VAR_CHI2 is a reduced chi square of flux variability between the all-EPIC flux over all observations and the individual fluxes per observation. The associated VAR_PROB describes the probability that the observed flux values are consistent with constant source flux over all observations. It is the cumulative chi-square probability to reach at least VAR_CHI2 in the given number of input images. A low value of VAR_PROB thus indicates a high chance that the source shows inter-observation flux variability.
FRATIO gives the ratio between the highest and lowest value of the fluxes per observation, and FRATIO_ERR its 1σ error.
FLUXVAR is the largest difference between pairs of fluxes per observation in terms of sigma.
Observation characteristics. Each row per observation includes the modified Julian dates of its start and end time. In the summary row per source, the MJDs of the beginning of the first and the end of the last contributing observation are given. Filter, instrument submode, and mean position angle of the spacecraft are listed per observation.

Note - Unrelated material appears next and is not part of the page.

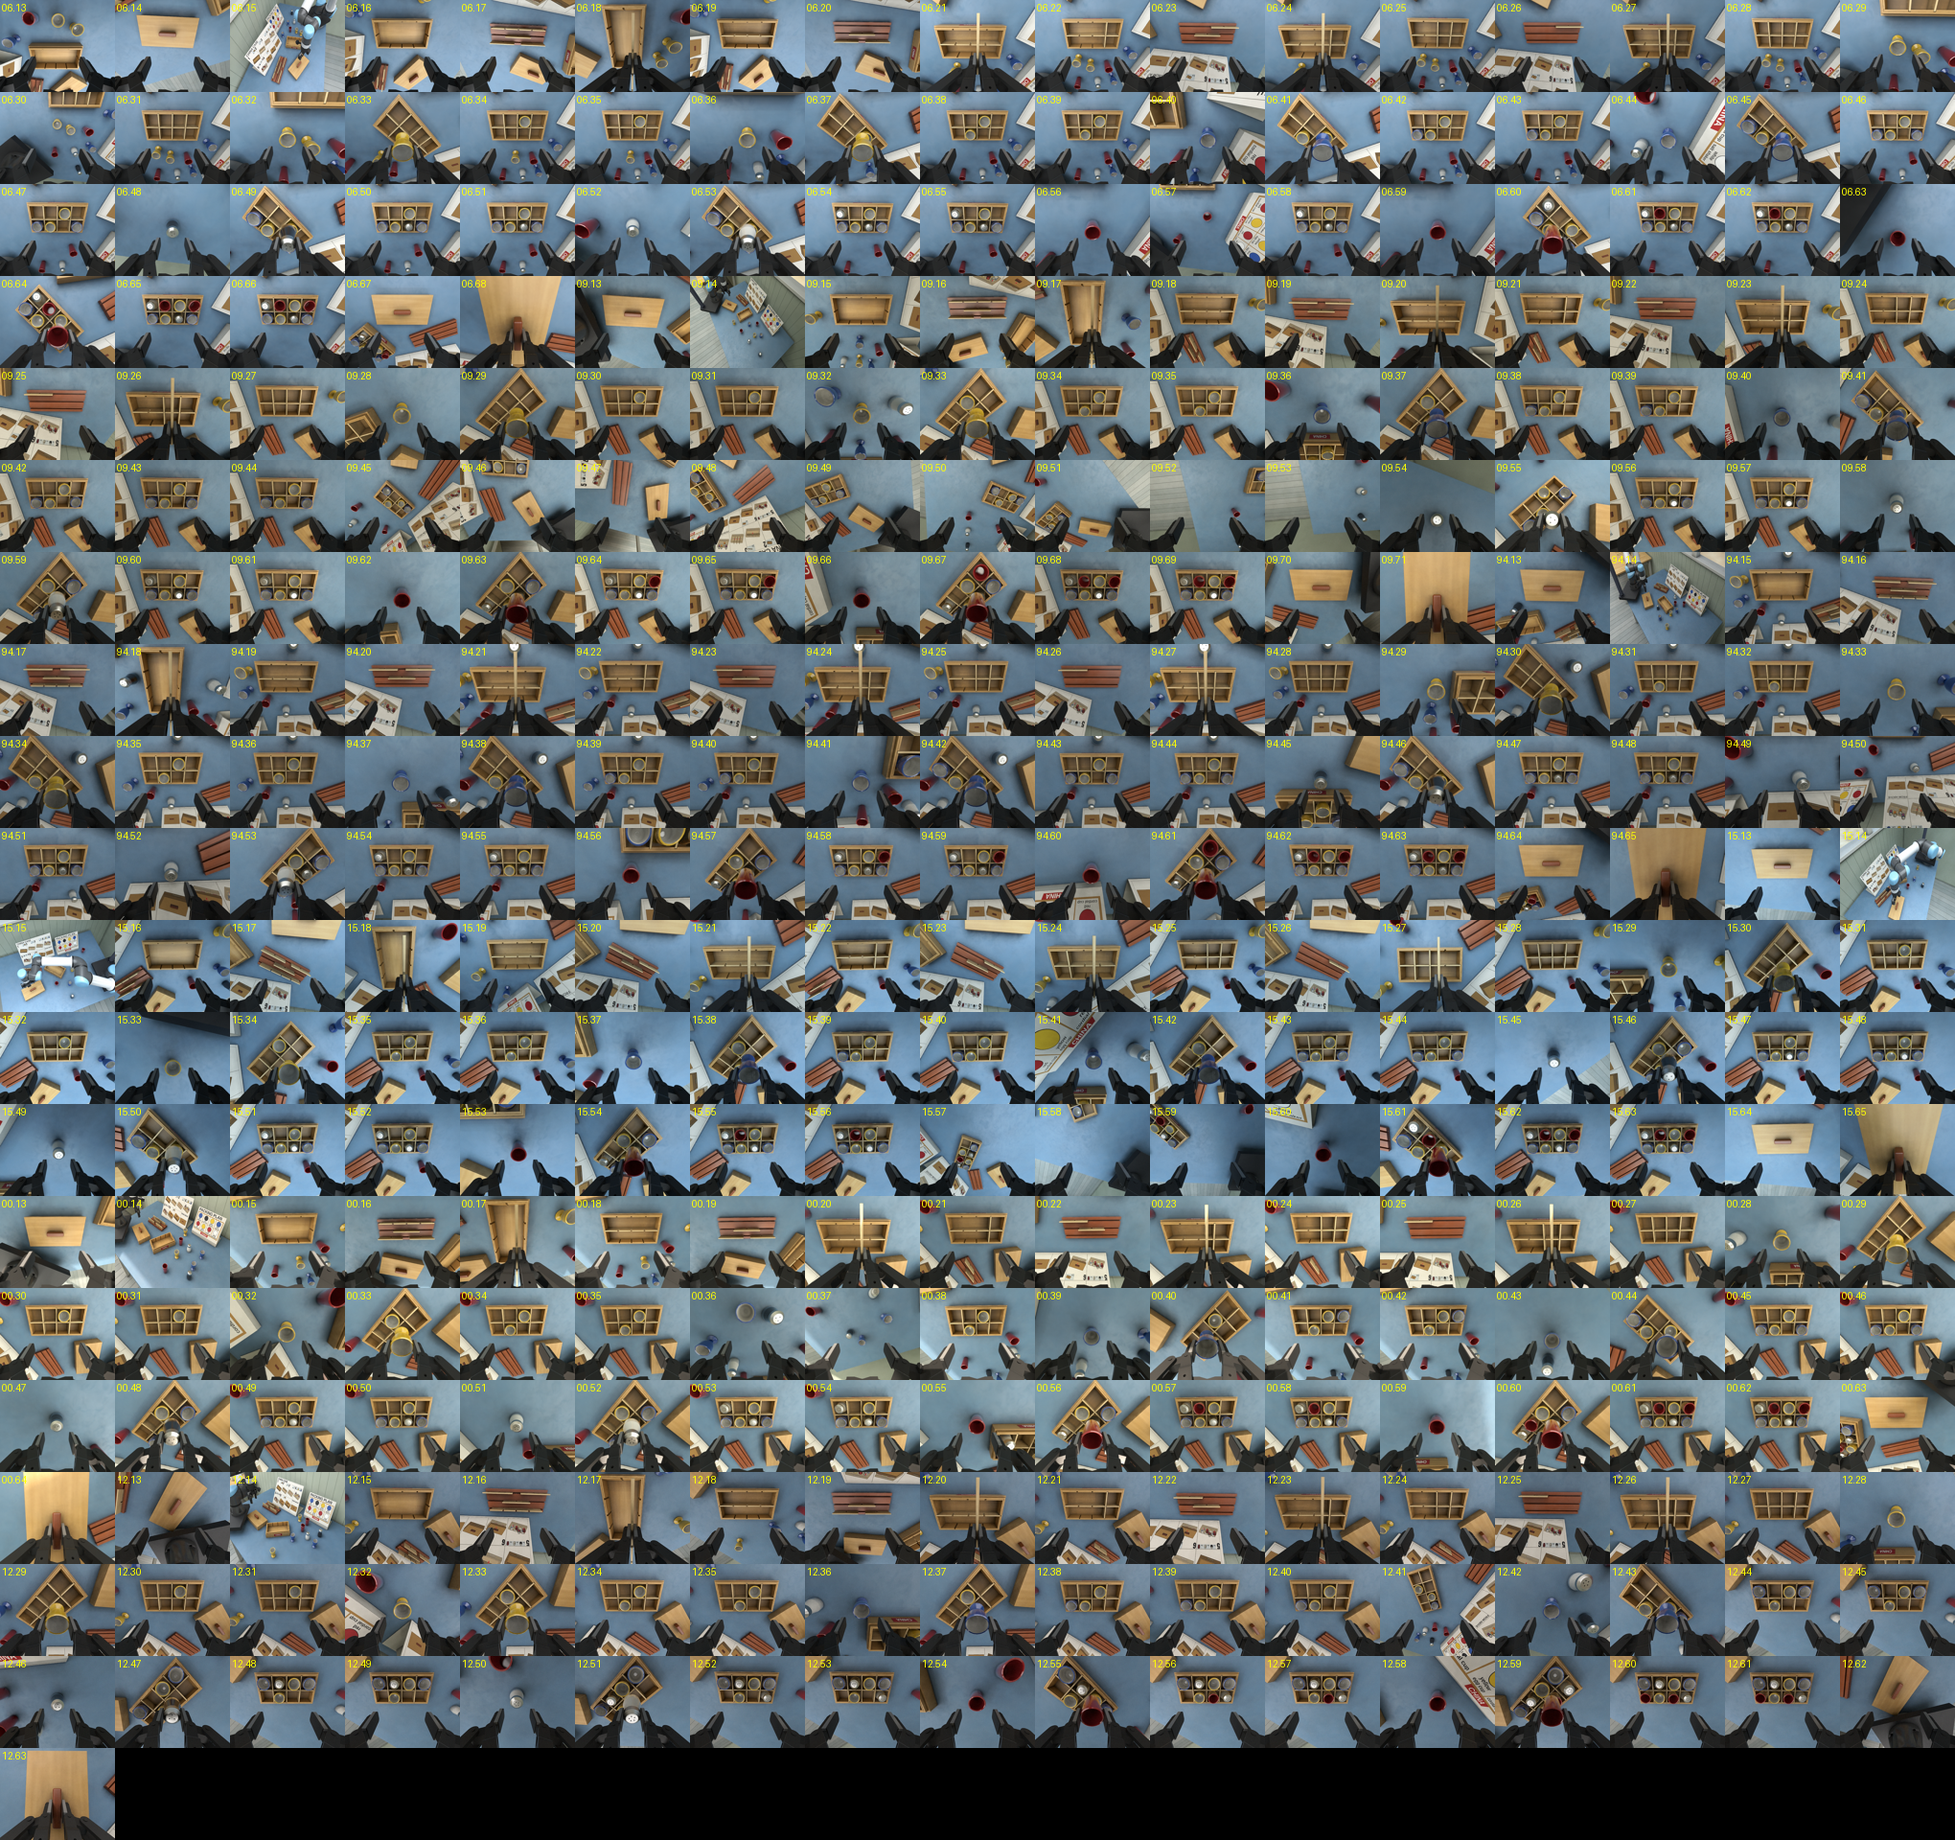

Columns copied from the catalogue from individual observations. Since the stacked catalogue is based on a subset of the observations in the catalogue from individual observations, its sources have been positionally cross-matched with the so-called unique sources. Two sources are associated if their separation is no larger than the sum of three times the positional uncertainty of each source. For the sources in the catalogue from overlapping observations, the pure statistical position error RADEC_ERR is used, and for the unique sources in the catalogue from individual observations, their combined SC_POSERR. The error sum is assumed to be at least one arcsecond to account for systematic errors. For each associated unique source, information on position, quality flag, and intra-observation variability are copied to the summary rows of the stacked catalogue. The observation-specific rows list the parameters of the individual detection that contributes to the unique source, if one is found. Column DIST_4XMMDRx gives the distance between the stacked detection and the counterpart.